Marco ne répondit pas.
— En tout cas je reprends un peu…, fini-t-il par dire, il y a globalement cette année neuf épreuves : La danse de couple, les chorales de clan, la course sur mer, la course sur cosse de cabosse, le combat de gros, la pêche calligraphique, la sculpture sur sable et une course spéciale au cœur de la forêt…
— Le combat de gros !? reprit Gaelyn incrédule.
— Oui c’est une épreuve un peu particulière. Les insulaires ont une recette particulière et secrète de kova, la boisson traditionnelle, qui a des effets plutôt étonnant sur le corps, ils l’appellent la bebida… Elle fait gonfler, mais accorde aussi une quasi-invincibilité. Le combat de gros est un héritage des temps ancien, où cette boisson a permis aux habitants de se battre contre des envahisseurs. Vous verrez c’est assez étonnant… En tous les cas, j’aimerais bien savoir où vous comptiez vous insérer dans ce programme.
Gaelyn ne répondit pas tout de suite, baissant la tête et contemplant ses mains. A l’idée de la prouesse qu’elle comptait réaliser, elle sentit son estomac se nouer, envoyant une note aigue d’angoisse résonner dans son corps, jusqu’à atteindre son cerveau. Là l’angoisse se mua en onde caverneuse qui emplit son esprit, la rendant sourde et quasiment aveugle l’espace d’une fraction de seconde. Puis l’onde reflua, la laissant exsangue. Subitement l’idée étrange que celui qui saurait produire une telle note angoissante serait un homme redoutable traversa son esprit.
— Gaelyn ? appela Marco alors que Chaô la poussait timidement avec un bâton pour la faire réagir.
Elle sursauta et repoussa le bâton qui tâtait son biceps.
— Pardon, je réfléchissais ! dit-elle soudain embarrassée, eh bien on a fortement insisté pour que je participe aux danses de couple, mais jusqu’à présent j’ai réussi à dire non… Tout logiquement je devrais donc faire partie du chant collégial !
— Tout logiquement ? répéta Marco, vous allez chanter dans une chorale ?
Gaelyn fit mine d’être vexée avant d’éclater de rire.
— Non non, je suis la gardienne des chimères, n’est-ce pas ? déclara Gaelyn qui avait du mal à se remettre de son fou-rire en voyant le visage de son danseur-protecteur, Il faut séduire et terroriser je me trompe ?
— Vous n’allez pas me dire ce que vous avez prévu je parie ? lui dit le danseur.
— Vous pariez maintenant ? le taquina Gaelyn, faites attention je déteins sur vous, les jeux sont traitres ne l’oubliez pas…
Le danseur soupira.
— On ne peut pas se permettre le moindre faux pas ici, vous comme moi devons rejoindre Mirova sans tarder…

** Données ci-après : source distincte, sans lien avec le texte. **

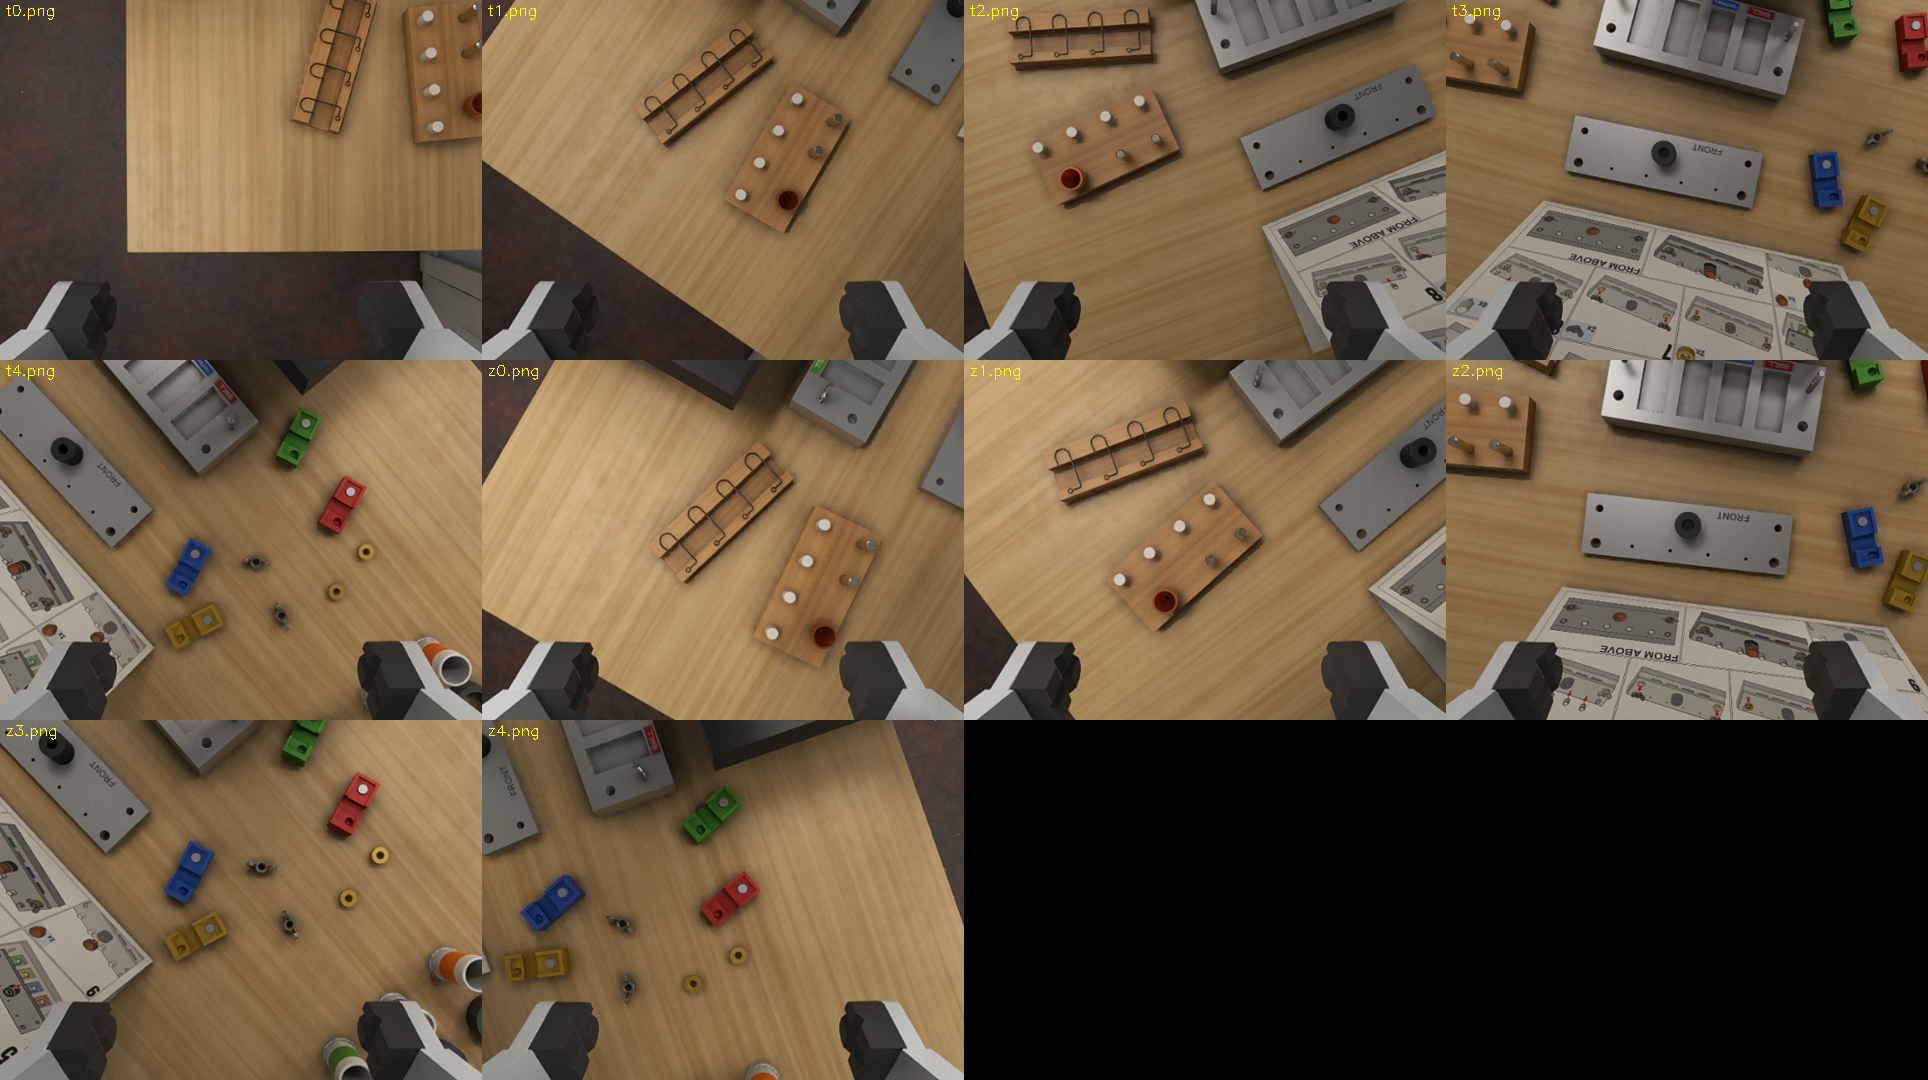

Le sourire de Gaelyn disparut et son regard enfantin se transforma. Son front se plissa et les muscles de sa mâchoire se durcirent. Chaô qui assistait sans comprendre au dialogue entre les deux étrangers observa le phénomène avec inquiétude.
— Vous m’avez fait venir jusqu’ici… Pour des raisons qui me paraissent de plus en plus étranges…, expliqua Gaelyn d’une voix qui devint subitement grave, Je ne suis pas votre partenaire et je ne me laisserais pas guider par vous ! Faites-moi confiance ou partez seul à Mirova. Léger comme vous êtes, vous devriez pouvoir courir sur l’eau, n’est-ce pas ?
Gaelyn entendit Marco jurer dans une langue qu’elle ne l’avait jamais entendu prononcer en se relevant brusquement.
— J’ai compris, dit-il d’un ton sec, n’oubliez pas non plus pourquoi vous êtes avec moi ! J’ai été envoyé vous chercher, je vous amènerez jusqu’à Mirova…
Le danseur parla rapidement à Chaô en mirovan, trop rapidement pour Gaelyn. Il la désigna brièvement et s’éloigna d’un pas énergique. Chaô le regarda partir puis reporta son attention sur Gaelyn d’un air étrange.
— Quoi a-t-il dit ? demanda-t-elle au pécheur.
— J’ai pas trop compris, lui répondit-il, il a dit… Je te laisse avec « tueuse de son »…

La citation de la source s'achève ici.